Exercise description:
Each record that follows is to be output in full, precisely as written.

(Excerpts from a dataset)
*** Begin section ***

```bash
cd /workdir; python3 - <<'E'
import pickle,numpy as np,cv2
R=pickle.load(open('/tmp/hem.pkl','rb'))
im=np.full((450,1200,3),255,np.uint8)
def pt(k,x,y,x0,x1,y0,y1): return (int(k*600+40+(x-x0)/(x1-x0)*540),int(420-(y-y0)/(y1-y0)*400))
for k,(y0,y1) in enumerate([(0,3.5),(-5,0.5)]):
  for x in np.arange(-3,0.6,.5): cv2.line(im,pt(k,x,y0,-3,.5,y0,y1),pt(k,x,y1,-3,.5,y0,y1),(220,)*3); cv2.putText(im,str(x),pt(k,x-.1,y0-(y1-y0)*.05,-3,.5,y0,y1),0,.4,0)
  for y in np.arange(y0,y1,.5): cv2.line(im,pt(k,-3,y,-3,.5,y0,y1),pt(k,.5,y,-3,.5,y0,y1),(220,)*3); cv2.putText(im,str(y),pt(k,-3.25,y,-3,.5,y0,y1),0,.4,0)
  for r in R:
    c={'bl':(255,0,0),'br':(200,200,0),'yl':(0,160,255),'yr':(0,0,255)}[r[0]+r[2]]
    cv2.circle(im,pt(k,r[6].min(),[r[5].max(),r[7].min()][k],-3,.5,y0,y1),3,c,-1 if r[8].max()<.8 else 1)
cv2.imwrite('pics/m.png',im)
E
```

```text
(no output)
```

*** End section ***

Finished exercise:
```bash
cd /workdir; python3 - <<'E'
import pickle,numpy as np,cv2
R=pickle.load(open('/tmp/hem.pkl','rb'))
im=np.full((450,1200,3),255,np.uint8)
def pt(k,x,y,x0,x1,y0,y1): return (int(k*600+40+(x-x0)/(x1-x0)*540),int(420-(y-y0)/(y1-y0)*400))
for k,(y0,y1) in enumerate([(0,3.5),(-5,0.5)]):
  for x in np.arange(-3,0.6,.5): cv2.line(im,pt(k,x,y0,-3,.5,y0,y1),pt(k,x,y1,-3,.5,y0,y1),(220,)*3); cv2.putText(im,str(x),pt(k,x-.1,y0-(y1-y0)*.05,-3,.5,y0,y1),0,.4,0)
  for y in np.arange(y0,y1,.5): cv2.line(im,pt(k,-3,y,-3,.5,y0,y1),pt(k,.5,y,-3,.5,y0,y1),(220,)*3); cv2.putText(im,str(y),pt(k,-3.25,y,-3,.5,y0,y1),0,.4,0)
  for r in R:
    c={'bl':(255,0,0),'br':(200,200,0),'yl':(0,160,255),'yr':(0,0,255)}[r[0]+r[2]]
    cv2.circle(im,pt(k,r[6].min(),[r[5].max(),r[7].min()][k],-3,.5,y0,y1),3,c,-1 if r[8].max()<.8 else 1)
cv2.imwrite('pics/m.png',im)
E
```

```text
(no output)
```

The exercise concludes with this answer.